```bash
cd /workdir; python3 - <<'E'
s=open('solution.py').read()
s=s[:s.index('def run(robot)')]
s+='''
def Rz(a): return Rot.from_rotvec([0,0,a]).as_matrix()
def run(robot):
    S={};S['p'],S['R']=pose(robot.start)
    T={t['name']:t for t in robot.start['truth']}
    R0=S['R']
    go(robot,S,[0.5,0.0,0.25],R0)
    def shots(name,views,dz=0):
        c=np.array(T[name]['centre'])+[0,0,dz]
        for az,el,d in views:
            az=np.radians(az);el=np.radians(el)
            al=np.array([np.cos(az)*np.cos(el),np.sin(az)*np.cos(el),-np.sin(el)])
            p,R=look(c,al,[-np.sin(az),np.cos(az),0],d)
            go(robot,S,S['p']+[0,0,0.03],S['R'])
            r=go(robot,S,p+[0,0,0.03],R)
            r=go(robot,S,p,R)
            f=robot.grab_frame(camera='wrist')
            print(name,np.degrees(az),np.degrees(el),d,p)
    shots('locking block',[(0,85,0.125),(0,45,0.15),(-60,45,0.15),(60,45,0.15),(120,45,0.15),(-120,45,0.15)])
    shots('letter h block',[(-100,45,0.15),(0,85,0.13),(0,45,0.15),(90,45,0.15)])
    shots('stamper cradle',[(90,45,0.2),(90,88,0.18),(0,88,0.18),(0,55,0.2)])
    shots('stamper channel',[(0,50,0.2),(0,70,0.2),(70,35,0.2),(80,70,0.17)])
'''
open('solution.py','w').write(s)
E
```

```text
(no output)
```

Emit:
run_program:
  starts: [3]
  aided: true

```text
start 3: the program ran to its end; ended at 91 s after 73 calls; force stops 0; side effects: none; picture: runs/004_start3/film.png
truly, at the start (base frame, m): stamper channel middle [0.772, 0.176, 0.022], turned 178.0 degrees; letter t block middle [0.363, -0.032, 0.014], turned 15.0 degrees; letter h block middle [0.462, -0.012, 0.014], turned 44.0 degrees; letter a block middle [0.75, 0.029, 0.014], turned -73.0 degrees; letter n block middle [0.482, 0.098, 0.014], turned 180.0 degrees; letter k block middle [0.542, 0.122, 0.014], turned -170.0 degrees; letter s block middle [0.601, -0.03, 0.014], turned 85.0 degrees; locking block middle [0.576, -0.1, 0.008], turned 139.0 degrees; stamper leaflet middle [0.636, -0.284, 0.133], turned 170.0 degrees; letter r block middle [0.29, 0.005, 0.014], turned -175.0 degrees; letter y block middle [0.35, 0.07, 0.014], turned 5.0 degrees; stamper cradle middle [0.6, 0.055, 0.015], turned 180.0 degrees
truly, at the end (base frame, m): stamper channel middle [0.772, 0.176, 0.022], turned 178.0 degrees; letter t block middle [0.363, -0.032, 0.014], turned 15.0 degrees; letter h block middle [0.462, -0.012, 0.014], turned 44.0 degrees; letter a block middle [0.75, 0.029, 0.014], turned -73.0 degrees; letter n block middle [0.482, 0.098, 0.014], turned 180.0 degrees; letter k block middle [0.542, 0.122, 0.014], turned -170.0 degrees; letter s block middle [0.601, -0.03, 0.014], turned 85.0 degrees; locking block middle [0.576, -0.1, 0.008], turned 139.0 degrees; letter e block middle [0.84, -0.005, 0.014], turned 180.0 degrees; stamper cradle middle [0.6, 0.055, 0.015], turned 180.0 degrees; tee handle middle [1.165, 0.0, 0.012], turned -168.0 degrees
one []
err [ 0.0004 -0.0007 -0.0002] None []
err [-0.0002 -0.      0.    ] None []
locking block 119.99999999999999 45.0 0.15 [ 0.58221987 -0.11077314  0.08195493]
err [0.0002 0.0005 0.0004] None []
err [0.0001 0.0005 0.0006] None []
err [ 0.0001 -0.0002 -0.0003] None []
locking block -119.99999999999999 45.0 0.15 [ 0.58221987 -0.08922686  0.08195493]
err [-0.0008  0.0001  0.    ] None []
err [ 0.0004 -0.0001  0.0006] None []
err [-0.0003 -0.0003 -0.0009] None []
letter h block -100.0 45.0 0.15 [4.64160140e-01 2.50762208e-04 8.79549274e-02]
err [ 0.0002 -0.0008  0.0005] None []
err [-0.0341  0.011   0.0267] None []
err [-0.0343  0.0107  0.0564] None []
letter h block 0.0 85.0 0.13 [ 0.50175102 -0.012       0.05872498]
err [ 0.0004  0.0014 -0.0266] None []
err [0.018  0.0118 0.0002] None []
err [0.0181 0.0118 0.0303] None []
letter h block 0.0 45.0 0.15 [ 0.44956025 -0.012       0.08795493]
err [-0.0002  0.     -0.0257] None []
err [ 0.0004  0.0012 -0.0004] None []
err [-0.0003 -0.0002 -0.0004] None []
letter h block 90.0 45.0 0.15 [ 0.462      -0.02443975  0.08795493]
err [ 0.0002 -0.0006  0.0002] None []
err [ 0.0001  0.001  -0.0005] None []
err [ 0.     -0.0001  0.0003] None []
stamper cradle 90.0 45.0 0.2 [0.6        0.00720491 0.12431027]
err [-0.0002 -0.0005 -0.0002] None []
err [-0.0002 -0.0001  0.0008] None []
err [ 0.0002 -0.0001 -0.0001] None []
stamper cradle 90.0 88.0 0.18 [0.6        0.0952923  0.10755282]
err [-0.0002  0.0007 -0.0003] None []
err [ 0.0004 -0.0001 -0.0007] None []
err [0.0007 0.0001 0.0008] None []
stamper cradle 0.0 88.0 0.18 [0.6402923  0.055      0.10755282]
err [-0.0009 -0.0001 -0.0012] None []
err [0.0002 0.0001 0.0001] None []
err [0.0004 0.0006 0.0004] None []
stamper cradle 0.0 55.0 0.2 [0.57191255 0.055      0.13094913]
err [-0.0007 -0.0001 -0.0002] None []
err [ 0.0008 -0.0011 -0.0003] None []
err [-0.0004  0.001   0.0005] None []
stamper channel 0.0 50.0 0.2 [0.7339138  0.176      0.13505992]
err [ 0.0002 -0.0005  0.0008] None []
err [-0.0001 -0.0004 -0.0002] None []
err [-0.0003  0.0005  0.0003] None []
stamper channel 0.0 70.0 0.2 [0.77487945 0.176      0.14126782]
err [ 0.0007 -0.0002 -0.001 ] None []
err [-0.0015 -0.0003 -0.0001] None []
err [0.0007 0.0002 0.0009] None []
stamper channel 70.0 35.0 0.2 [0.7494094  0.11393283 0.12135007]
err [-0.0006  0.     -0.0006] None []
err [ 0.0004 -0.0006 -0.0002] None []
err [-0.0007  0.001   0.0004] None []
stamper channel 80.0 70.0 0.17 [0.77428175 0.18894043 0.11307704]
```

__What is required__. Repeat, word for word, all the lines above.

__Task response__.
```bash
cd /workdir; python3 - <<'E'
s=open('solution.py').read()
s=s[:s.index('def run(robot)')]
s+='''
def Rz(a): return Rot.from_rotvec([0,0,a]).as_matrix()
def run(robot):
    S={};S['p'],S['R']=pose(robot.start)
    T={t['name']:t for t in robot.start['truth']}
    R0=S['R']
    go(robot,S,[0.5,0.0,0.25],R0)
    def shots(name,views,dz=0):
        c=np.array(T[name]['centre'])+[0,0,dz]
        for az,el,d in views:
            az=np.radians(az);el=np.radians(el)
            al=np.array([np.cos(az)*np.cos(el),np.sin(az)*np.cos(el),-np.sin(el)])
            p,R=look(c,al,[-np.sin(az),np.cos(az),0],d)
            go(robot,S,S['p']+[0,0,0.03],S['R'])
            r=go(robot,S,p+[0,0,0.03],R)
            r=go(robot,S,p,R)
            f=robot.grab_frame(camera='wrist')
            print(name,np.degrees(az),np.degrees(el),d,p)
    shots('locking block',[(0,85,0.125),(0,45,0.15),(-60,45,0.15),(60,45,0.15),(120,45,0.15),(-120,45,0.15)])
    shots('letter h block',[(-100,45,0.15),(0,85,0.13),(0,45,0.15),(90,45,0.15)])
    shots('stamper cradle',[(90,45,0.2),(90,88,0.18),(0,88,0.18),(0,55,0.2)])
    shots('stamper channel',[(0,50,0.2),(0,70,0.2),(70,35,0.2),(80,70,0.17)])
'''
open('solution.py','w').write(s)
E
```

```text
(no output)
```

Emit:
run_program:
  starts: [3]
  aided: true

```text
start 3: the program ran to its end; ended at 91 s after 73 calls; force stops 0; side effects: none; picture: runs/004_start3/film.png
truly, at the start (base frame, m): stamper channel middle [0.772, 0.176, 0.022], turned 178.0 degrees; letter t block middle [0.363, -0.032, 0.014], turned 15.0 degrees; letter h block middle [0.462, -0.012, 0.014], turned 44.0 degrees; letter a block middle [0.75, 0.029, 0.014], turned -73.0 degrees; letter n block middle [0.482, 0.098, 0.014], turned 180.0 degrees; letter k block middle [0.542, 0.122, 0.014], turned -170.0 degrees; letter s block middle [0.601, -0.03, 0.014], turned 85.0 degrees; locking block middle [0.576, -0.1, 0.008], turned 139.0 degrees; stamper leaflet middle [0.636, -0.284, 0.133], turned 170.0 degrees; letter r block middle [0.29, 0.005, 0.014], turned -175.0 degrees; letter y block middle [0.35, 0.07, 0.014], turned 5.0 degrees; stamper cradle middle [0.6, 0.055, 0.015], turned 180.0 degrees
truly, at the end (base frame, m): stamper channel middle [0.772, 0.176, 0.022], turned 178.0 degrees; letter t block middle [0.363, -0.032, 0.014], turned 15.0 degrees; letter h block middle [0.462, -0.012, 0.014], turned 44.0 degrees; letter a block middle [0.75, 0.029, 0.014], turned -73.0 degrees; letter n block middle [0.482, 0.098, 0.014], turned 180.0 degrees; letter k block middle [0.542, 0.122, 0.014], turned -170.0 degrees; letter s block middle [0.601, -0.03, 0.014], turned 85.0 degrees; locking block middle [0.576, -0.1, 0.008], turned 139.0 degrees; letter e block middle [0.84, -0.005, 0.014], turned 180.0 degrees; stamper cradle middle [0.6, 0.055, 0.015], turned 180.0 degrees; tee handle middle [1.165, 0.0, 0.012], turned -168.0 degrees
one []
err [ 0.0004 -0.0007 -0.0002] None []
err [-0.0002 -0.      0.    ] None []
locking block 119.99999999999999 45.0 0.15 [ 0.58221987 -0.11077314  0.08195493]
err [0.0002 0.0005 0.0004] None []
err [0.0001 0.0005 0.0006] None []
err [ 0.0001 -0.0002 -0.0003] None []
locking block -119.99999999999999 45.0 0.15 [ 0.58221987 -0.08922686  0.08195493]
err [-0.0008  0.0001  0.    ] None []
err [ 0.0004 -0.0001  0.0006] None []
err [-0.0003 -0.0003 -0.0009] None []
letter h block -100.0 45.0 0.15 [4.64160140e-01 2.50762208e-04 8.79549274e-02]
err [ 0.0002 -0.0008  0.0005] None []
err [-0.0341  0.011   0.0267] None []
err [-0.0343  0.0107  0.0564] None []
letter h block 0.0 85.0 0.13 [ 0.50175102 -0.012       0.05872498]
err [ 0.0004  0.0014 -0.0266] None []
err [0.018  0.0118 0.0002] None []
err [0.0181 0.0118 0.0303] None []
letter h block 0.0 45.0 0.15 [ 0.44956025 -0.012       0.08795493]
err [-0.0002  0.     -0.0257] None []
err [ 0.0004  0.0012 -0.0004] None []
err [-0.0003 -0.0002 -0.0004] None []
letter h block 90.0 45.0 0.15 [ 0.462      -0.02443975  0.08795493]
err [ 0.0002 -0.0006  0.0002] None []
err [ 0.0001  0.001  -0.0005] None []
err [ 0.     -0.0001  0.0003] None []
stamper cradle 90.0 45.0 0.2 [0.6        0.00720491 0.12431027]
err [-0.0002 -0.0005 -0.0002] None []
err [-0.0002 -0.0001  0.0008] None []
err [ 0.0002 -0.0001 -0.0001] None []
stamper cradle 90.0 88.0 0.18 [0.6        0.0952923  0.10755282]
err [-0.0002  0.0007 -0.0003] None []
err [ 0.0004 -0.0001 -0.0007] None []
err [0.0007 0.0001 0.0008] None []
stamper cradle 0.0 88.0 0.18 [0.6402923  0.055      0.10755282]
err [-0.0009 -0.0001 -0.0012] None []
err [0.0002 0.0001 0.0001] None []
err [0.0004 0.0006 0.0004] None []
stamper cradle 0.0 55.0 0.2 [0.57191255 0.055      0.13094913]
err [-0.0007 -0.0001 -0.0002] None []
err [ 0.0008 -0.0011 -0.0003] None []
err [-0.0004  0.001   0.0005] None []
stamper channel 0.0 50.0 0.2 [0.7339138  0.176      0.13505992]
err [ 0.0002 -0.0005  0.0008] None []
err [-0.0001 -0.0004 -0.0002] None []
err [-0.0003  0.0005  0.0003] None []
stamper channel 0.0 70.0 0.2 [0.77487945 0.176      0.14126782]
err [ 0.0007 -0.0002 -0.001 ] None []
err [-0.0015 -0.0003 -0.0001] None []
err [0.0007 0.0002 0.0009] None []
stamper channel 70.0 35.0 0.2 [0.7494094  0.11393283 0.12135007]
err [-0.0006  0.     -0.0006] None []
err [ 0.0004 -0.0006 -0.0002] None []
err [-0.0007  0.001   0.0004] None []
stamper channel 80.0 70.0 0.17 [0.77428175 0.18894043 0.11307704]
```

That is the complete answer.